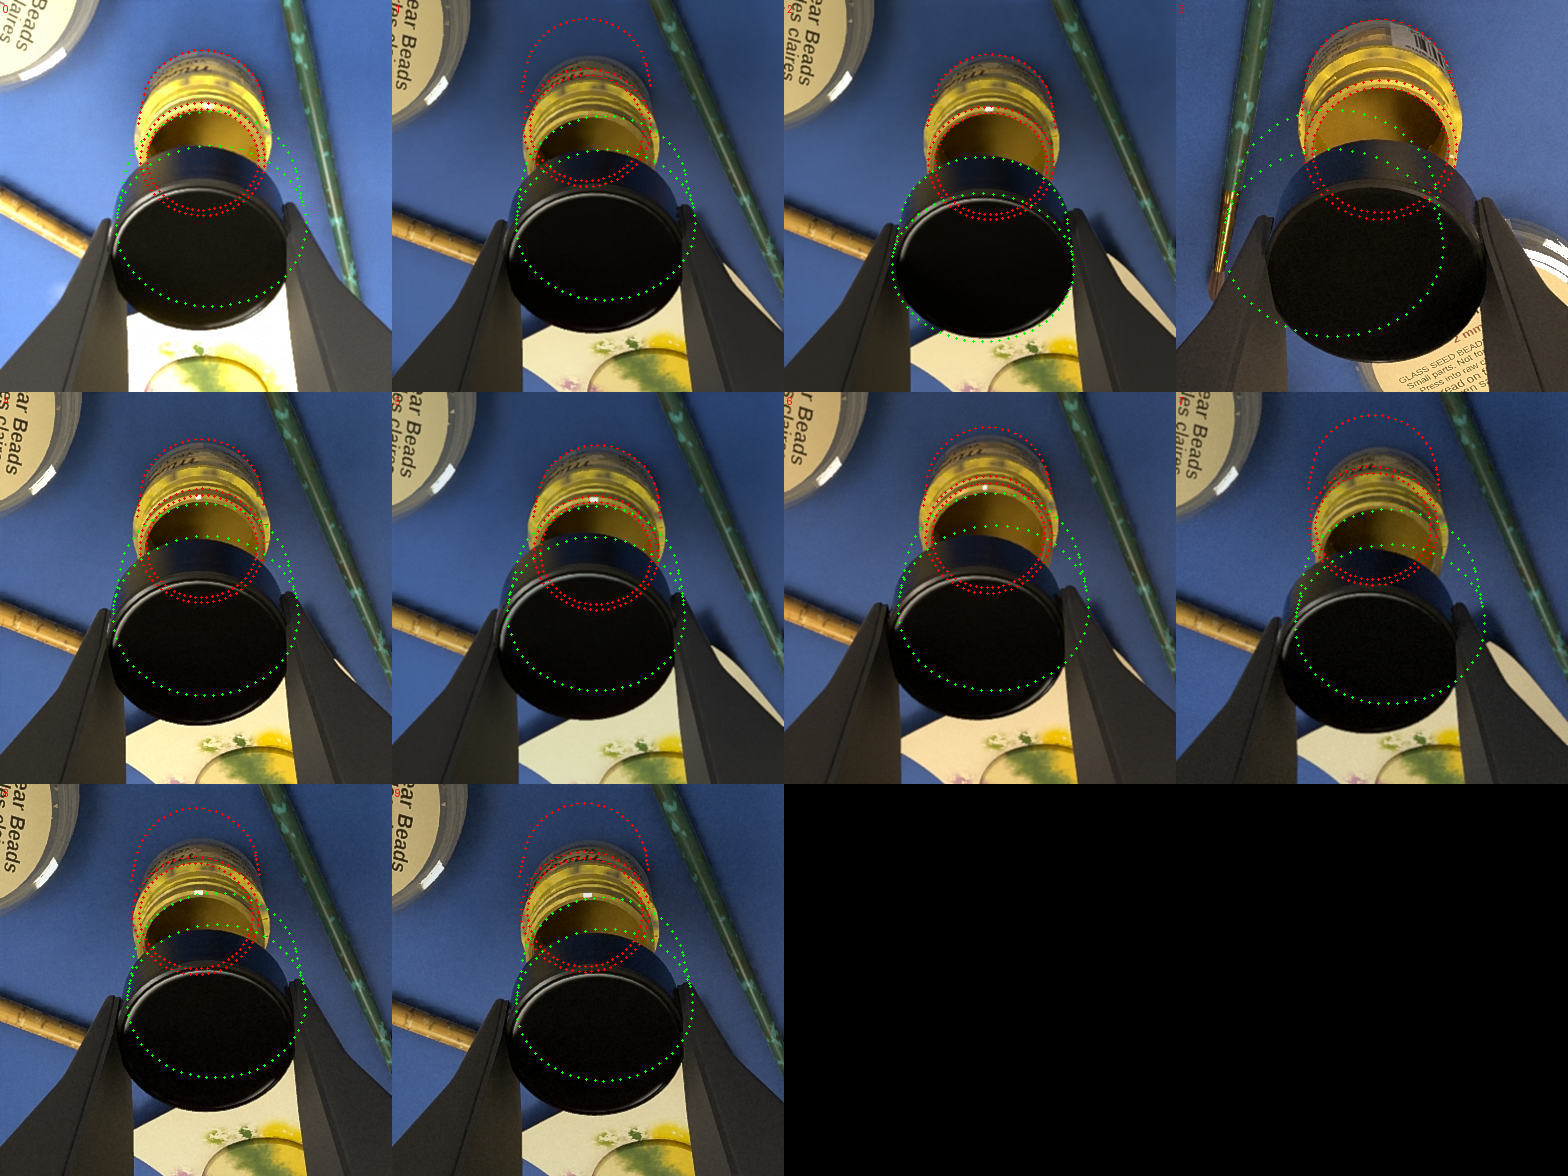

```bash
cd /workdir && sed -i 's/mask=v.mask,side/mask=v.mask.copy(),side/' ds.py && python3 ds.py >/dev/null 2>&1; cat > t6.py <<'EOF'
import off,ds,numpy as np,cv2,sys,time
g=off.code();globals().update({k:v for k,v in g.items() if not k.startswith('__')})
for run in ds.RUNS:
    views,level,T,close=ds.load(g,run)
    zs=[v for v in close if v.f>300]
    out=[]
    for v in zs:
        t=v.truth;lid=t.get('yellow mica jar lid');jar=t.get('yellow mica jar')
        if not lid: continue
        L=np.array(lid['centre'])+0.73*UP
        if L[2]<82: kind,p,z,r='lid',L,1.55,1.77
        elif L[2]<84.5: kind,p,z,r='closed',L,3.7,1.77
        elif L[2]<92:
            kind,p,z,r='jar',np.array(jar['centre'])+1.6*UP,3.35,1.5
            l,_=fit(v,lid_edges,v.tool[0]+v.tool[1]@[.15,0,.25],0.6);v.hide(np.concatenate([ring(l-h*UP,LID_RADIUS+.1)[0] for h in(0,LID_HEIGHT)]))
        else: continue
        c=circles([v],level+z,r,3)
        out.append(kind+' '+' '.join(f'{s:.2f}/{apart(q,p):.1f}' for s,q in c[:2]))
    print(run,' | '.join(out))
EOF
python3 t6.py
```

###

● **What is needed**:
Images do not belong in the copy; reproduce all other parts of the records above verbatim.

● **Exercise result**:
```bash
cd /workdir && sed -i 's/mask=v.mask,side/mask=v.mask.copy(),side/' ds.py && python3 ds.py >/dev/null 2>&1; cat > t6.py <<'EOF'
import off,ds,numpy as np,cv2,sys,time
g=off.code();globals().update({k:v for k,v in g.items() if not k.startswith('__')})
for run in ds.RUNS:
    views,level,T,close=ds.load(g,run)
    zs=[v for v in close if v.f>300]
    out=[]
    for v in zs:
        t=v.truth;lid=t.get('yellow mica jar lid');jar=t.get('yellow mica jar')
        if not lid: continue
        L=np.array(lid['centre'])+0.73*UP
        if L[2]<82: kind,p,z,r='lid',L,1.55,1.77
        elif L[2]<84.5: kind,p,z,r='closed',L,3.7,1.77
        elif L[2]<92:
            kind,p,z,r='jar',np.array(jar['centre'])+1.6*UP,3.35,1.5
            l,_=fit(v,lid_edges,v.tool[0]+v.tool[1]@[.15,0,.25],0.6);v.hide(np.concatenate([ring(l-h*UP,LID_RADIUS+.1)[0] for h in(0,LID_HEIGHT)]))
        else: continue
        c=circles([v],level+z,r,3)
        out.append(kind+' '+' '.join(f'{s:.2f}/{apart(q,p):.1f}' for s,q in c[:2]))
    print(run,' | '.join(out))
EOF
python3 t6.py
```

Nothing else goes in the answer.